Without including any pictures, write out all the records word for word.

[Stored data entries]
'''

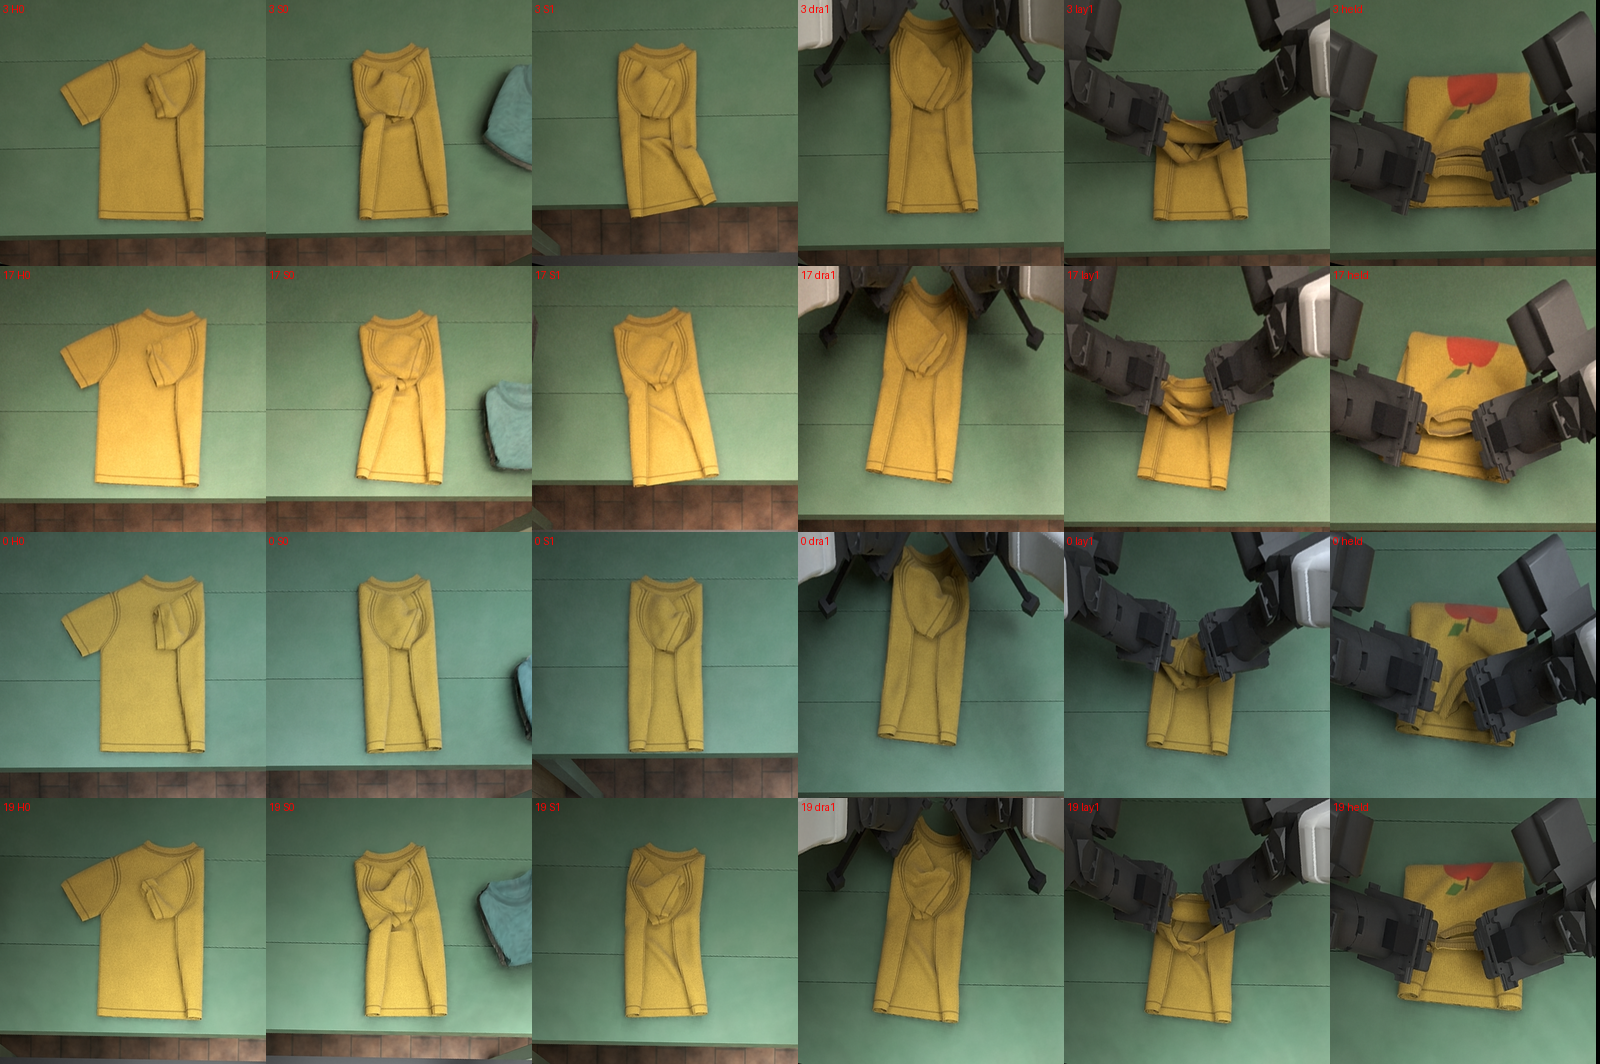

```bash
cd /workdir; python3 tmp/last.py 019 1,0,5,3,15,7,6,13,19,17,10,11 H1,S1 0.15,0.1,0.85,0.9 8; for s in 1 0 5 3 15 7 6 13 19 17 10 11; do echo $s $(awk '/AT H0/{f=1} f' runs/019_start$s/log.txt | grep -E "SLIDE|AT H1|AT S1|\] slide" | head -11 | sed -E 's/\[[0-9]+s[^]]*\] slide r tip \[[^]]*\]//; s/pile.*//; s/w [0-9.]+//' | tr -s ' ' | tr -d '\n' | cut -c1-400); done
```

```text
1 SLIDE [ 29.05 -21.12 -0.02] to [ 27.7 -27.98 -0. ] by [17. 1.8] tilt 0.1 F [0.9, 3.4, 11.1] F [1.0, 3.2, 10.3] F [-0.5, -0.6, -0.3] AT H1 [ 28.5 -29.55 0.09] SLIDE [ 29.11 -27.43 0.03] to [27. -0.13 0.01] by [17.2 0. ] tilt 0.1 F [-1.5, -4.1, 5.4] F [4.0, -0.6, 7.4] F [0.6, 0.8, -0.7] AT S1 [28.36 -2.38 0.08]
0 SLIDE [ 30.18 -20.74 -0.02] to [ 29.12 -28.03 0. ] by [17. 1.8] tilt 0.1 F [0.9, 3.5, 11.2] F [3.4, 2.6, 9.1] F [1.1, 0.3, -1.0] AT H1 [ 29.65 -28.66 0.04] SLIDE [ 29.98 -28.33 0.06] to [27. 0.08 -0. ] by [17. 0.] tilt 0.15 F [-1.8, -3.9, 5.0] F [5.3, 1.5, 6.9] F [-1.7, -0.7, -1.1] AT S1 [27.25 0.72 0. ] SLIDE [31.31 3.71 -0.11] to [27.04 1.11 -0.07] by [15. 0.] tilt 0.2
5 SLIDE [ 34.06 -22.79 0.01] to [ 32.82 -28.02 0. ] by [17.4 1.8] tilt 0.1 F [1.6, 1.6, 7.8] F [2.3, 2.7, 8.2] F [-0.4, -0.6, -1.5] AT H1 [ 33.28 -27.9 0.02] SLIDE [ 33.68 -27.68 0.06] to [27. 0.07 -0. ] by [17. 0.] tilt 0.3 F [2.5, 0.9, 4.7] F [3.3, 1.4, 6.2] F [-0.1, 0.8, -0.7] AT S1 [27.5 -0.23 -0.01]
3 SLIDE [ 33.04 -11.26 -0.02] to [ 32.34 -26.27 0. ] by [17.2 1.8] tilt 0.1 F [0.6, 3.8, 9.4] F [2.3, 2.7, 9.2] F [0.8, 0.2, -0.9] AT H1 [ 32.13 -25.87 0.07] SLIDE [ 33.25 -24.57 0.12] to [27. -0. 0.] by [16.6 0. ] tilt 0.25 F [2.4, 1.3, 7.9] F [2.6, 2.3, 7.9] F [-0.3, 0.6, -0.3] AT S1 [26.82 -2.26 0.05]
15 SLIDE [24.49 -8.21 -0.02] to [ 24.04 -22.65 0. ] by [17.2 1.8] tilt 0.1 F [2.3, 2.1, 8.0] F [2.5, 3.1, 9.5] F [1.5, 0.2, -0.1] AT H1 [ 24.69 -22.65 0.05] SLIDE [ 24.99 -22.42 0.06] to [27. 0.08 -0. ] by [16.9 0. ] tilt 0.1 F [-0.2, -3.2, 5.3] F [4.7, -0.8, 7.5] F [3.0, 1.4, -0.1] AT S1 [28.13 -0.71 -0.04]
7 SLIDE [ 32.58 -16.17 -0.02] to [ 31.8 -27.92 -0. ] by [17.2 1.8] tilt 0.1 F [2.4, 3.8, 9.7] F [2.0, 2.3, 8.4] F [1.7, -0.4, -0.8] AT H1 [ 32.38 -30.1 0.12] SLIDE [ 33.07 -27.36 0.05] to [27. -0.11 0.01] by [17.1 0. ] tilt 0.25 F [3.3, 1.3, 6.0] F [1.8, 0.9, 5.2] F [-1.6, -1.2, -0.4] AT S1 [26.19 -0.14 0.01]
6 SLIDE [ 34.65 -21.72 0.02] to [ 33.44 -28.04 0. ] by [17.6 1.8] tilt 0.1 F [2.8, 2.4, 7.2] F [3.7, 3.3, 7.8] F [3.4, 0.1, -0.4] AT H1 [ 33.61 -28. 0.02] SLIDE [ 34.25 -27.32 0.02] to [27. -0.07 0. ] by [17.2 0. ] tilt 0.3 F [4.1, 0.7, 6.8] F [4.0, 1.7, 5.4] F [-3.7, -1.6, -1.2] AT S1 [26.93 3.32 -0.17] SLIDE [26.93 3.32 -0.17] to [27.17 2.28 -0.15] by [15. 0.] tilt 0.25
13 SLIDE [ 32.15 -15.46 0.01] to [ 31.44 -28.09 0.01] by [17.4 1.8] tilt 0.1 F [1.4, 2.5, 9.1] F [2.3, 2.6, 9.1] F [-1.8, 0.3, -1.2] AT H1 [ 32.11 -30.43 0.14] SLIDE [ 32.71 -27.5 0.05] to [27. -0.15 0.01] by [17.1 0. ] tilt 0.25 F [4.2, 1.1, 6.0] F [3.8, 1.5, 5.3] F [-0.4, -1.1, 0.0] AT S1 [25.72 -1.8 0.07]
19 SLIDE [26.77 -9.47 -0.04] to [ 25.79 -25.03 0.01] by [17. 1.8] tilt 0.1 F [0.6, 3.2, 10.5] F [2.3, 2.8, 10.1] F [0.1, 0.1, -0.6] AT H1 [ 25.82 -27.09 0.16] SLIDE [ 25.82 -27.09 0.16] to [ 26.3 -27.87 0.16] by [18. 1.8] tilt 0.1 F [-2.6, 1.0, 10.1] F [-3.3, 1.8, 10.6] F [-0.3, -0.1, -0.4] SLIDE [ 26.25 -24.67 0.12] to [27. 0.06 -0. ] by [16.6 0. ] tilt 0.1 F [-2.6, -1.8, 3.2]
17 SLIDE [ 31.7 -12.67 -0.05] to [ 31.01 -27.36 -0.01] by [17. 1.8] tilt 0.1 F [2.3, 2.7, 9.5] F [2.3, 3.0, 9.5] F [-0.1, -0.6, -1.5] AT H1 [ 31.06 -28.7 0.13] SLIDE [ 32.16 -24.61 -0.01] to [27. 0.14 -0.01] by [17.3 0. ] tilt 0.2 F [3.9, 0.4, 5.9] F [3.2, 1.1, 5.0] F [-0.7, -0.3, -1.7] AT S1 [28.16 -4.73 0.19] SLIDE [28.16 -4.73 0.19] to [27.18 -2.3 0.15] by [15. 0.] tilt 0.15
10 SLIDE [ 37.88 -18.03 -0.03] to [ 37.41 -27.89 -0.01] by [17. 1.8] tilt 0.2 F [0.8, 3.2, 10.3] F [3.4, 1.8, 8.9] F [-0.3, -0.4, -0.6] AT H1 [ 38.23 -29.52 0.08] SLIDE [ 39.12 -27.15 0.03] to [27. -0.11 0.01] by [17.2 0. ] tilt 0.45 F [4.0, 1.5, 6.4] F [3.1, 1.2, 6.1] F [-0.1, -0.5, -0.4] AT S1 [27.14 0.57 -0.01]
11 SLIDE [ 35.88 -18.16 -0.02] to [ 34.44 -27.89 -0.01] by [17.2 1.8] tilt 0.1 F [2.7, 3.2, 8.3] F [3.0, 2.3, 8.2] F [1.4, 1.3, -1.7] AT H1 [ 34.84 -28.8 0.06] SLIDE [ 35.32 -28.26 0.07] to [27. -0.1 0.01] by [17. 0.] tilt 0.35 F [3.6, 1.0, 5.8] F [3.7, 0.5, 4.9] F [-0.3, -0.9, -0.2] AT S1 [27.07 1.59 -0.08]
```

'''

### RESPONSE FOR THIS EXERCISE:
```bash
cd /workdir; python3 tmp/last.py 019 1,0,5,3,15,7,6,13,19,17,10,11 H1,S1 0.15,0.1,0.85,0.9 8; for s in 1 0 5 3 15 7 6 13 19 17 10 11; do echo $s $(awk '/AT H0/{f=1} f' runs/019_start$s/log.txt | grep -E "SLIDE|AT H1|AT S1|\] slide" | head -11 | sed -E 's/\[[0-9]+s[^]]*\] slide r tip \[[^]]*\]//; s/pile.*//; s/w [0-9.]+//' | tr -s ' ' | tr -d '\n' | cut -c1-400); done
```

```text
1 SLIDE [ 29.05 -21.12 -0.02] to [ 27.7 -27.98 -0. ] by [17. 1.8] tilt 0.1 F [0.9, 3.4, 11.1] F [1.0, 3.2, 10.3] F [-0.5, -0.6, -0.3] AT H1 [ 28.5 -29.55 0.09] SLIDE [ 29.11 -27.43 0.03] to [27. -0.13 0.01] by [17.2 0. ] tilt 0.1 F [-1.5, -4.1, 5.4] F [4.0, -0.6, 7.4] F [0.6, 0.8, -0.7] AT S1 [28.36 -2.38 0.08]
0 SLIDE [ 30.18 -20.74 -0.02] to [ 29.12 -28.03 0. ] by [17. 1.8] tilt 0.1 F [0.9, 3.5, 11.2] F [3.4, 2.6, 9.1] F [1.1, 0.3, -1.0] AT H1 [ 29.65 -28.66 0.04] SLIDE [ 29.98 -28.33 0.06] to [27. 0.08 -0. ] by [17. 0.] tilt 0.15 F [-1.8, -3.9, 5.0] F [5.3, 1.5, 6.9] F [-1.7, -0.7, -1.1] AT S1 [27.25 0.72 0. ] SLIDE [31.31 3.71 -0.11] to [27.04 1.11 -0.07] by [15. 0.] tilt 0.2
5 SLIDE [ 34.06 -22.79 0.01] to [ 32.82 -28.02 0. ] by [17.4 1.8] tilt 0.1 F [1.6, 1.6, 7.8] F [2.3, 2.7, 8.2] F [-0.4, -0.6, -1.5] AT H1 [ 33.28 -27.9 0.02] SLIDE [ 33.68 -27.68 0.06] to [27. 0.07 -0. ] by [17. 0.] tilt 0.3 F [2.5, 0.9, 4.7] F [3.3, 1.4, 6.2] F [-0.1, 0.8, -0.7] AT S1 [27.5 -0.23 -0.01]
3 SLIDE [ 33.04 -11.26 -0.02] to [ 32.34 -26.27 0. ] by [17.2 1.8] tilt 0.1 F [0.6, 3.8, 9.4] F [2.3, 2.7, 9.2] F [0.8, 0.2, -0.9] AT H1 [ 32.13 -25.87 0.07] SLIDE [ 33.25 -24.57 0.12] to [27. -0. 0.] by [16.6 0. ] tilt 0.25 F [2.4, 1.3, 7.9] F [2.6, 2.3, 7.9] F [-0.3, 0.6, -0.3] AT S1 [26.82 -2.26 0.05]
15 SLIDE [24.49 -8.21 -0.02] to [ 24.04 -22.65 0. ] by [17.2 1.8] tilt 0.1 F [2.3, 2.1, 8.0] F [2.5, 3.1, 9.5] F [1.5, 0.2, -0.1] AT H1 [ 24.69 -22.65 0.05] SLIDE [ 24.99 -22.42 0.06] to [27. 0.08 -0. ] by [16.9 0. ] tilt 0.1 F [-0.2, -3.2, 5.3] F [4.7, -0.8, 7.5] F [3.0, 1.4, -0.1] AT S1 [28.13 -0.71 -0.04]
7 SLIDE [ 32.58 -16.17 -0.02] to [ 31.8 -27.92 -0. ] by [17.2 1.8] tilt 0.1 F [2.4, 3.8, 9.7] F [2.0, 2.3, 8.4] F [1.7, -0.4, -0.8] AT H1 [ 32.38 -30.1 0.12] SLIDE [ 33.07 -27.36 0.05] to [27. -0.11 0.01] by [17.1 0. ] tilt 0.25 F [3.3, 1.3, 6.0] F [1.8, 0.9, 5.2] F [-1.6, -1.2, -0.4] AT S1 [26.19 -0.14 0.01]
6 SLIDE [ 34.65 -21.72 0.02] to [ 33.44 -28.04 0. ] by [17.6 1.8] tilt 0.1 F [2.8, 2.4, 7.2] F [3.7, 3.3, 7.8] F [3.4, 0.1, -0.4] AT H1 [ 33.61 -28. 0.02] SLIDE [ 34.25 -27.32 0.02] to [27. -0.07 0. ] by [17.2 0. ] tilt 0.3 F [4.1, 0.7, 6.8] F [4.0, 1.7, 5.4] F [-3.7, -1.6, -1.2] AT S1 [26.93 3.32 -0.17] SLIDE [26.93 3.32 -0.17] to [27.17 2.28 -0.15] by [15. 0.] tilt 0.25
13 SLIDE [ 32.15 -15.46 0.01] to [ 31.44 -28.09 0.01] by [17.4 1.8] tilt 0.1 F [1.4, 2.5, 9.1] F [2.3, 2.6, 9.1] F [-1.8, 0.3, -1.2] AT H1 [ 32.11 -30.43 0.14] SLIDE [ 32.71 -27.5 0.05] to [27. -0.15 0.01] by [17.1 0. ] tilt 0.25 F [4.2, 1.1, 6.0] F [3.8, 1.5, 5.3] F [-0.4, -1.1, 0.0] AT S1 [25.72 -1.8 0.07]
19 SLIDE [26.77 -9.47 -0.04] to [ 25.79 -25.03 0.01] by [17. 1.8] tilt 0.1 F [0.6, 3.2, 10.5] F [2.3, 2.8, 10.1] F [0.1, 0.1, -0.6] AT H1 [ 25.82 -27.09 0.16] SLIDE [ 25.82 -27.09 0.16] to [ 26.3 -27.87 0.16] by [18. 1.8] tilt 0.1 F [-2.6, 1.0, 10.1] F [-3.3, 1.8, 10.6] F [-0.3, -0.1, -0.4] SLIDE [ 26.25 -24.67 0.12] to [27. 0.06 -0. ] by [16.6 0. ] tilt 0.1 F [-2.6, -1.8, 3.2]
17 SLIDE [ 31.7 -12.67 -0.05] to [ 31.01 -27.36 -0.01] by [17. 1.8] tilt 0.1 F [2.3, 2.7, 9.5] F [2.3, 3.0, 9.5] F [-0.1, -0.6, -1.5] AT H1 [ 31.06 -28.7 0.13] SLIDE [ 32.16 -24.61 -0.01] to [27. 0.14 -0.01] by [17.3 0. ] tilt 0.2 F [3.9, 0.4, 5.9] F [3.2, 1.1, 5.0] F [-0.7, -0.3, -1.7] AT S1 [28.16 -4.73 0.19] SLIDE [28.16 -4.73 0.19] to [27.18 -2.3 0.15] by [15. 0.] tilt 0.15
10 SLIDE [ 37.88 -18.03 -0.03] to [ 37.41 -27.89 -0.01] by [17. 1.8] tilt 0.2 F [0.8, 3.2, 10.3] F [3.4, 1.8, 8.9] F [-0.3, -0.4, -0.6] AT H1 [ 38.23 -29.52 0.08] SLIDE [ 39.12 -27.15 0.03] to [27. -0.11 0.01] by [17.2 0. ] tilt 0.45 F [4.0, 1.5, 6.4] F [3.1, 1.2, 6.1] F [-0.1, -0.5, -0.4] AT S1 [27.14 0.57 -0.01]
11 SLIDE [ 35.88 -18.16 -0.02] to [ 34.44 -27.89 -0.01] by [17.2 1.8] tilt 0.1 F [2.7, 3.2, 8.3] F [3.0, 2.3, 8.2] F [1.4, 1.3, -1.7] AT H1 [ 34.84 -28.8 0.06] SLIDE [ 35.32 -28.26 0.07] to [27. -0.1 0.01] by [17. 0.] tilt 0.35 F [3.6, 1.0, 5.8] F [3.7, 0.5, 4.9] F [-0.3, -0.9, -0.2] AT S1 [27.07 1.59 -0.08]
```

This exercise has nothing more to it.